JurisdictionSingapore
JudgeVinodh Coomaraswamy J
Judgment Date11 October 2016
Neutral Citation[2016] SGHC 222
Published date24 March 2017
Date11 October 2016
Year2016
Hearing Date11 February 2016,20 November 2015
Subject MatterAlternative dispute resolution procedures,Dispute resolution,Building and construction law
Plaintiff CounselLam Wei Yaw and Koh En Da, Matthew (Rajah & Tann Singapore LLP), Foo Jong Han Rey (KSCGP Juris LLP)
Defendant CounselLam Kuet Keng Steven John (Templars Law LLC)
CourtHigh Court (Singapore)
Citation[2016] SGHC 222
Docket NumberOriginating Summons No 312 of 2015 (Summons No 2030 of 2015)
Vinodh Coomaraswamy J: Introduction

The plaintiff served a payment claim under the Building and Construction Industry Security of Payment Act (Cap 30B, 2006 Rev Ed) (“the Act”) on the defendant. The defendant failed to satisfy the claim. The plaintiff proceeded to have its claim adjudicated. The defendant resisted the adjudication on the ground that one of the Act’s fundamental requirements was not fulfilled. His position was that he had no contract at all with the plaintiff. He accepted that he had entered into a contract which did fulfil the requirements of the Act, but argued that the counterparty to that contract was not the plaintiff but another entity entirely. He argued, further, that he had never agreed to that other entity novating his contract to the plaintiff.

The adjudicator rejected the defendant’s argument and found that the defendant had indeed agreed to his contract being novated to the plaintiff. He therefore determined the adjudication in the plaintiff’s favour. The plaintiff then applied for and secured leave ex parte to enforce the adjudication determination as a judgment or order of the court.
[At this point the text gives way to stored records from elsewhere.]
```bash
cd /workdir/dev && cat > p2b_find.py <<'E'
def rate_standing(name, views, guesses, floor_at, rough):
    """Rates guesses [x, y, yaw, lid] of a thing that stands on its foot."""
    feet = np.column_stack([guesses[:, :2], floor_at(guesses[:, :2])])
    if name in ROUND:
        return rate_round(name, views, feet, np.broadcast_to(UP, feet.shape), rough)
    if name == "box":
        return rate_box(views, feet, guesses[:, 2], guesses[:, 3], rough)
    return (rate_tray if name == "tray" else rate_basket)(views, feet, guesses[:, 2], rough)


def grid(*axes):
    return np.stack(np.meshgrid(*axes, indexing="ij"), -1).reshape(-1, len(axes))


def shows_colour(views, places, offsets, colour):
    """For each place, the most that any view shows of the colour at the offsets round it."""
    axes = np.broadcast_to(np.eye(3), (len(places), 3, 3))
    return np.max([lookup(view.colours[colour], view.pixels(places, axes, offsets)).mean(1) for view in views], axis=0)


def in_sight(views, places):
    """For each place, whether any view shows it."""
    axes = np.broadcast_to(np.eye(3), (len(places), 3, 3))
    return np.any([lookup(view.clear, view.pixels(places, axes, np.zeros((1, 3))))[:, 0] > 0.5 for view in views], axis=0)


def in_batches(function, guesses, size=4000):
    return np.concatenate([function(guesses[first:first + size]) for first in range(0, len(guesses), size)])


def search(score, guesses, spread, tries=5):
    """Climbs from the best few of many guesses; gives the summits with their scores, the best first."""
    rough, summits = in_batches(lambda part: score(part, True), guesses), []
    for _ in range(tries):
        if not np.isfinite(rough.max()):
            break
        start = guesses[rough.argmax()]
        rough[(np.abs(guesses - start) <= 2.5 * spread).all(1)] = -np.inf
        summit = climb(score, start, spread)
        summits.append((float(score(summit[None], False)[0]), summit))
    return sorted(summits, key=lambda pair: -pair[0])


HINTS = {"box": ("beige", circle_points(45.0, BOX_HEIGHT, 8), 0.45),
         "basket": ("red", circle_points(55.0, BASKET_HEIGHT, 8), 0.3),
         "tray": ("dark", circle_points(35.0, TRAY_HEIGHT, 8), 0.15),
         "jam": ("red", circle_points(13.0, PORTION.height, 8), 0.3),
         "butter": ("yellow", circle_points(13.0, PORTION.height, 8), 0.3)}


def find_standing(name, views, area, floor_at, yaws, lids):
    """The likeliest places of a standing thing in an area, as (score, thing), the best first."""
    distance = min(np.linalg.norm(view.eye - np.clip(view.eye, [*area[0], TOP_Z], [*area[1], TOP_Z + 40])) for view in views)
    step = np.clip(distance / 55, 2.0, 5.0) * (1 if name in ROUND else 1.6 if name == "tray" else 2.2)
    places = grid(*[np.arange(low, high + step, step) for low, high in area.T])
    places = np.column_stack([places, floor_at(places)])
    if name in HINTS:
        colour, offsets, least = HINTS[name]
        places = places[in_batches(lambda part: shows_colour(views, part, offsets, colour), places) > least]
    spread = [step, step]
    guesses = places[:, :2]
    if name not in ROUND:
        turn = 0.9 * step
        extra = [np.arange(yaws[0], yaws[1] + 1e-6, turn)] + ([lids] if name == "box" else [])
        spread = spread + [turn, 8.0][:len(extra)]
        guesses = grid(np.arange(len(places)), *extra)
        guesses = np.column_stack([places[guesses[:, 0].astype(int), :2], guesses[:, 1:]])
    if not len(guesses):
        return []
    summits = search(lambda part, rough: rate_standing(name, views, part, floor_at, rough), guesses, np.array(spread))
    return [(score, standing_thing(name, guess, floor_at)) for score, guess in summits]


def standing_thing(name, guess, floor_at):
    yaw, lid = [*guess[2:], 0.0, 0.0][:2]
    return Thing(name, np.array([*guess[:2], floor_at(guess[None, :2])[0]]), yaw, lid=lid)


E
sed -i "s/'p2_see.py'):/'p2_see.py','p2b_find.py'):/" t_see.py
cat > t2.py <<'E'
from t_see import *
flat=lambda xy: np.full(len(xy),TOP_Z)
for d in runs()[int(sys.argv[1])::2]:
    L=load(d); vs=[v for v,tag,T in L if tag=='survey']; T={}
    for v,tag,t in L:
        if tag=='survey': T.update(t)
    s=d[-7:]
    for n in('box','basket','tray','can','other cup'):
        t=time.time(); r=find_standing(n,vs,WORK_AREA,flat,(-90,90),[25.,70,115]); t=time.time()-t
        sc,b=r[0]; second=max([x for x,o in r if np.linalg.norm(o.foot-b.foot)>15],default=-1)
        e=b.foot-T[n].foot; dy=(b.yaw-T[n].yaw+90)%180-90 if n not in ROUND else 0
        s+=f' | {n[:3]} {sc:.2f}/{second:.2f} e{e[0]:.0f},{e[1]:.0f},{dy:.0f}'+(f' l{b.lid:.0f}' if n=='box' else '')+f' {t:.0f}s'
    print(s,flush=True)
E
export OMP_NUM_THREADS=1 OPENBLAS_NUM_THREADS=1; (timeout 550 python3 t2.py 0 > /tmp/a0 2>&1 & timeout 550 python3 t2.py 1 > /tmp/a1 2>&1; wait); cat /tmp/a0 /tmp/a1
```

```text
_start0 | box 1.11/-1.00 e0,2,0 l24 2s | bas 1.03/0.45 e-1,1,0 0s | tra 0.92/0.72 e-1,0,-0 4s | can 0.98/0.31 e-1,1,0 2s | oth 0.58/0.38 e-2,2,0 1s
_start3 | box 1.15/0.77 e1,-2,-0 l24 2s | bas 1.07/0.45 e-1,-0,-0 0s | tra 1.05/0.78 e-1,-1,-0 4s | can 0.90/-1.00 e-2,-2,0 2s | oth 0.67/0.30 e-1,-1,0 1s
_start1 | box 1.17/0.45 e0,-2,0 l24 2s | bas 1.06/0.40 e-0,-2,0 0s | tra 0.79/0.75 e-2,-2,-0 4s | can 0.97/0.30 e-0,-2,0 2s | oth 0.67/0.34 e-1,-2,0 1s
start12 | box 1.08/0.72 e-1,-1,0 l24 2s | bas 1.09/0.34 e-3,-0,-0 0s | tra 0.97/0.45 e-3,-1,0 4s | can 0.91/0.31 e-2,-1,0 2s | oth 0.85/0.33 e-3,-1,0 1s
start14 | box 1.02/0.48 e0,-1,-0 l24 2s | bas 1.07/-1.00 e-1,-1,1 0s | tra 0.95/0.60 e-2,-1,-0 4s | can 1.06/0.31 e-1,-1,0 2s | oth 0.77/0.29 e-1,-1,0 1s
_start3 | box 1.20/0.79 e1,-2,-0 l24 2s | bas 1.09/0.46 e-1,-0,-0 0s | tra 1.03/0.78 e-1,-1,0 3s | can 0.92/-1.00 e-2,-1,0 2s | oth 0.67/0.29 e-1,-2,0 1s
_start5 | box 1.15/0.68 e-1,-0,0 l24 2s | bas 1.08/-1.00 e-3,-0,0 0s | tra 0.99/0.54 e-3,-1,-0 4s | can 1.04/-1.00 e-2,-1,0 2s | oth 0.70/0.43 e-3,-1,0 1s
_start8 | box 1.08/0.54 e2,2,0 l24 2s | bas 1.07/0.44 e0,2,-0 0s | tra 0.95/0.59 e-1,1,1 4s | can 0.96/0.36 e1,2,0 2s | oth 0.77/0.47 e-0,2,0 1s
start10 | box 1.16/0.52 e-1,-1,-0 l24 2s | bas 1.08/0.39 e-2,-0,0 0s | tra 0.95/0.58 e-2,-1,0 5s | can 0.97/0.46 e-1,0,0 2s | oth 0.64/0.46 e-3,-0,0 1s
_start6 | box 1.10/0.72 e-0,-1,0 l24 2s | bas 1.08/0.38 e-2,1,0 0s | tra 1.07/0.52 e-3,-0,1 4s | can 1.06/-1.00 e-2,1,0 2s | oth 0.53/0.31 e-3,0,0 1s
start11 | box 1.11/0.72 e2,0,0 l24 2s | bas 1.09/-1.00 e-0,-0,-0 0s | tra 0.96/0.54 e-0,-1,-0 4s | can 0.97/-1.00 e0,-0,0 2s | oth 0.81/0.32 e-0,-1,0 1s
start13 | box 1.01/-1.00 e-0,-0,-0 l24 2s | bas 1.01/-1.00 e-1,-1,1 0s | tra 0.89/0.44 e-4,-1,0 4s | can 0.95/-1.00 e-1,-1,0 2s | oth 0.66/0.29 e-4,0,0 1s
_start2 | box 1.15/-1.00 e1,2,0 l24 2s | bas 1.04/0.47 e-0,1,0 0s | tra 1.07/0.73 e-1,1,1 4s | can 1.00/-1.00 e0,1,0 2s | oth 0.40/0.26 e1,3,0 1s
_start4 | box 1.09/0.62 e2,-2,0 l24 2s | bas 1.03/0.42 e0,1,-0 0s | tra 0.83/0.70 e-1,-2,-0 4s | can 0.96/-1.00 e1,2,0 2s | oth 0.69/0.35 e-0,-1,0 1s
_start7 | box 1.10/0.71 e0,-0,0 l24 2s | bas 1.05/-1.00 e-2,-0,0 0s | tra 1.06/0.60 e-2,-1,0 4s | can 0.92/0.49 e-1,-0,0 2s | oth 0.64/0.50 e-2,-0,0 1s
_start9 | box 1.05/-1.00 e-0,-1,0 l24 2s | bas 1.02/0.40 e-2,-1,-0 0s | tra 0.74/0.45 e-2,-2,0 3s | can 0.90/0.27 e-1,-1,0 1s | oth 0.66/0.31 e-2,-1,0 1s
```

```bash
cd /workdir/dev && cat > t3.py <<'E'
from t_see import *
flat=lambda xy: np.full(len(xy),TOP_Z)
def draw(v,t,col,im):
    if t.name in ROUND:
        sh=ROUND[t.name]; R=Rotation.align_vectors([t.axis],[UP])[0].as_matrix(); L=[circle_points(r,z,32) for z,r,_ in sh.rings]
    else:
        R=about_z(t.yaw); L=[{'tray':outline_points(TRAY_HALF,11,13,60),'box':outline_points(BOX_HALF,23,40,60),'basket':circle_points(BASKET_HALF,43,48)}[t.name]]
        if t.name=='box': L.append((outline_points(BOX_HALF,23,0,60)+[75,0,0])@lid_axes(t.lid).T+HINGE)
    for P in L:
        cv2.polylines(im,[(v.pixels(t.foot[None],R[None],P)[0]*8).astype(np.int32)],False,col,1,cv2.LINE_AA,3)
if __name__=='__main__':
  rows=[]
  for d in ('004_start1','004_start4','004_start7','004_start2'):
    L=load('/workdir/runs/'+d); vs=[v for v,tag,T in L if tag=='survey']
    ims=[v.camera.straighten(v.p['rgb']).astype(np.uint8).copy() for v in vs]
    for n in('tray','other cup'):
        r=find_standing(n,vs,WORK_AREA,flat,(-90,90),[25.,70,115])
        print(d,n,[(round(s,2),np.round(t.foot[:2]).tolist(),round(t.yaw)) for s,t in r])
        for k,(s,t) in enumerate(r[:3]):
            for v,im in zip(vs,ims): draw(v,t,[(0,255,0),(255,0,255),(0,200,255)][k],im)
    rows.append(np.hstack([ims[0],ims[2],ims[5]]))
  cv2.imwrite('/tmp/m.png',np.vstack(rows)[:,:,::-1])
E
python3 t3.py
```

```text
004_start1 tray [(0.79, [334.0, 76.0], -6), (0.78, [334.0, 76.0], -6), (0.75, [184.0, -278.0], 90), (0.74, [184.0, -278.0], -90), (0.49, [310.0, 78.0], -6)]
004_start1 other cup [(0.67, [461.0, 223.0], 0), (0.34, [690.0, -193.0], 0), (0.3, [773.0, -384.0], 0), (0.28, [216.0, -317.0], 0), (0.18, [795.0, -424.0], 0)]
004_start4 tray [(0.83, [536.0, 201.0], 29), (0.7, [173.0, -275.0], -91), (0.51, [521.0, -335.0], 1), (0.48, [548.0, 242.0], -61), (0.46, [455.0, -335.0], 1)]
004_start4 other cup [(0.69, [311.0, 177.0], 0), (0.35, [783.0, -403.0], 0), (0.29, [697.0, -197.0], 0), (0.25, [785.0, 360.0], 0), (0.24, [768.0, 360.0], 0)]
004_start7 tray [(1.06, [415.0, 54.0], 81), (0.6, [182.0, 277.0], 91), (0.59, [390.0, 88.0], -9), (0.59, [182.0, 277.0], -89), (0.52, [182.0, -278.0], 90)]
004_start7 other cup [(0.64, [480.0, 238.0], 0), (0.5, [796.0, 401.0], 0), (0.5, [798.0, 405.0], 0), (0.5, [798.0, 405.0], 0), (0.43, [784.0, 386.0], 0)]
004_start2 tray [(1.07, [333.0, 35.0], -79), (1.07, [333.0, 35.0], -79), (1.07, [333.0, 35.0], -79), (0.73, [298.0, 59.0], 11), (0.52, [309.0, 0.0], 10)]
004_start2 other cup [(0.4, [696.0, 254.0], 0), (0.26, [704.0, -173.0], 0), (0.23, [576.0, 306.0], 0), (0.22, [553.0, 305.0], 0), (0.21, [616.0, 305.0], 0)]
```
The defendant now applies to set aside that leave.

The defendant rests his setting-aside application on two submissions. First, he submits that the adjudicator had no jurisdiction to issue the determination against him because the defendant has never had a contract with the plaintiff within the meaning of s 4 of the Act. Second, he submits that the adjudicator breached his duty under s 16(3) of the Act to comply with the principles of natural justice.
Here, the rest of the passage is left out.